AI Savvy Students, Part 3: Use vs. Misuse
AI Savvy Students, Part 3:
Use vs. Misuse, The Stoplight Analogy
AI decisions live in the gray. A simple “yes/no” policy rarely covers every subject and task. The stoplight model gives students clarity while leaving you room to teach.
Red Light: Hard no’s (misuse)
Copy/paste submissions. AI produces the text; the student submits it as their own.
Fabricated citations or evidence.
Bypassing the learning target. Example: using AI to write a creative piece in a class where the target is crafting original prose.
Concealed use. If AI meaningfully shaped the work and the student hides it, that’s a red light even if the content is decent.
Response: zero for the task product, restorative redo with a process focus (drafts, oral defense, verification log), and re-teaching of expectations.
Yellow Light: Context matters
Tooling that supports mechanics (e.g., Grammarly) in classes where the target is historical reasoning, not comma usage.
Tutor-style assistance when stuck. If the student can show learning—what changed and why—yellow can move to green.
Brainstorming with constraints.
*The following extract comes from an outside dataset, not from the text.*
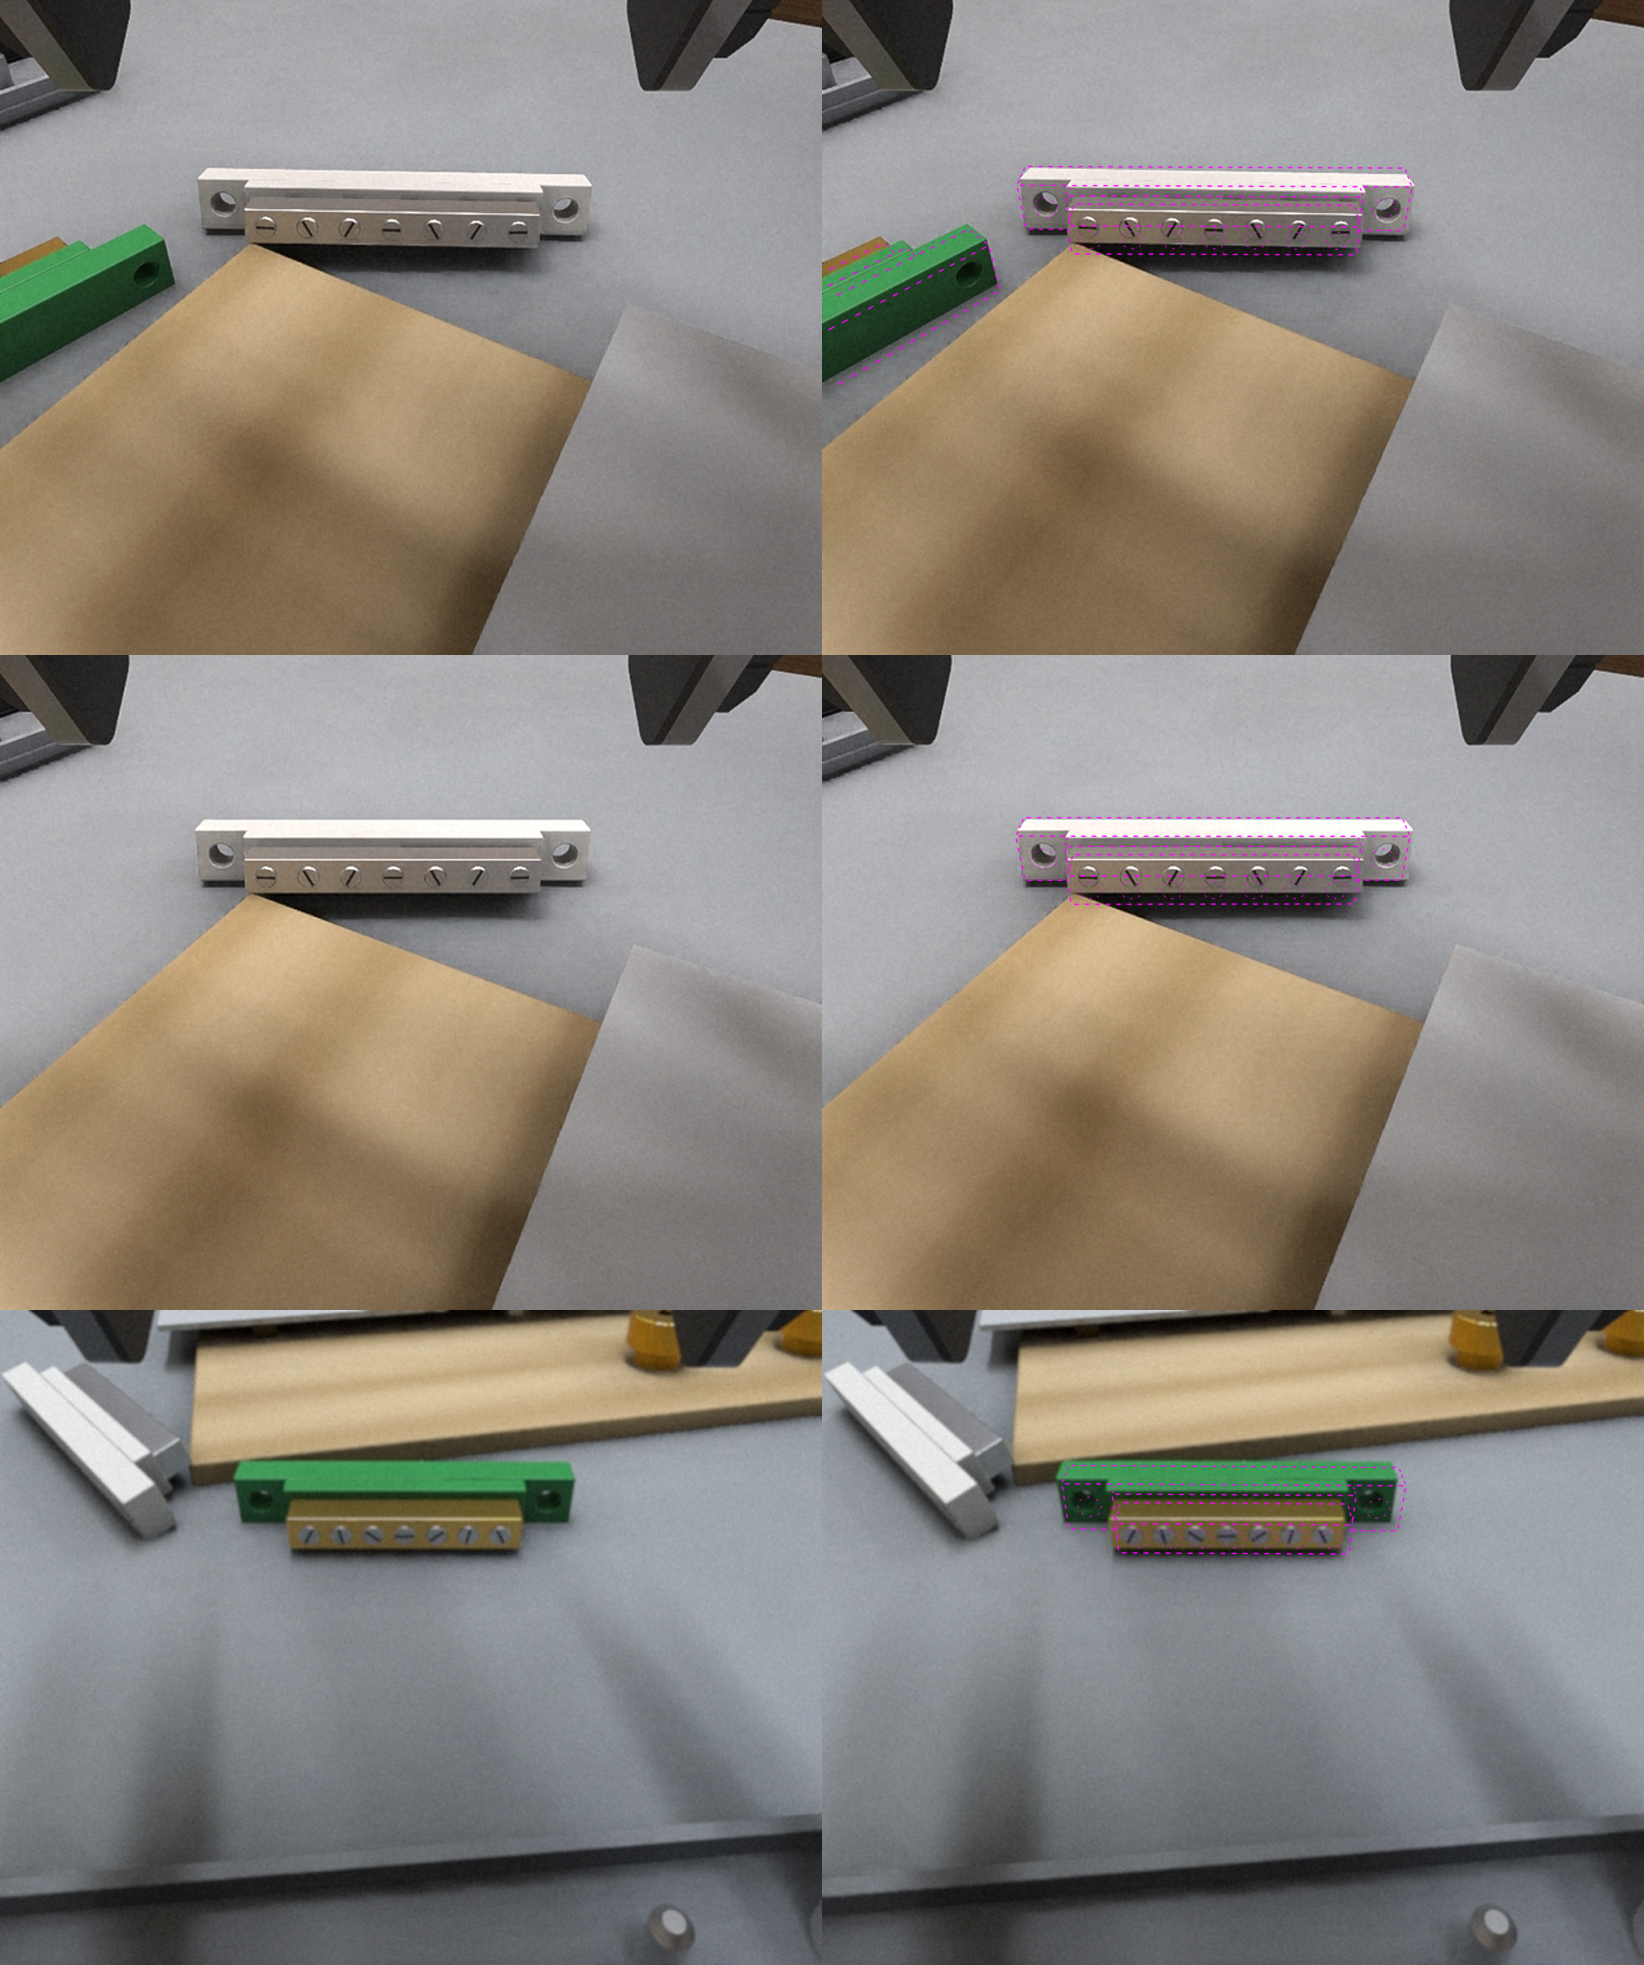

Generating topic lists or outlines is fine if the student owns the content and structure afterward.
How to manage yellow:
Declare allowed/limited uses per assignment.
Require short disclosures and process artifacts.
Provide “use this, not that” examples (e.g., “Ask for feedback on your thesis, not a finished paragraph.”).
Green Light: Strong, supported uses
Brainstorming and ideation. Perspectives, counterarguments, guiding questions.
Scaffolded planning. Turning success criteria into checklists or timelines.
Feedback on student-written drafts. Clarity, organization, tone, and next-step suggestions.
Targeted practice and review. Problem sets, flashcards, quiz questions—verified and aligned to class notes.
Image creation for learning artifacts. Visuals to illustrate concepts or design prototypes, accompanied by captions and reflections.
Stories that stick
Grammarly case: A strong writer accepted every suggested rewrite; the paper no longer sounded like her. The fix? Return to the original draft, apply selected changes, and reflect on choices. Yellow becomes a teachable green.
AP History vs. AP Lit: In APUSH, grammar tools may support argument clarity (green). In AP Lit, where style and sentence craft are the target, the same tool could be limited or off (yellow/red). Context is king.
Make it visible for students
Post a simple chart and reference it often:
Red: Copy/paste, fabricated sources, hidden use.
Yellow: Brainstorming, grammar help, tutor prompts, only if allowed and disclosed.
Green: Idea generation, planning, feedback on drafts, verified practice.
Assessment tweaks that support the model
Add “process evidence” points (prompts, drafts, change notes).
Use quick oral defenses to confirm understanding.
Score reasoning and evidence higher than polish.
The stoplight doesn’t solve every edge case, but it gives students language for making good choices, and it gives you a consistent way to coach rather than simply police.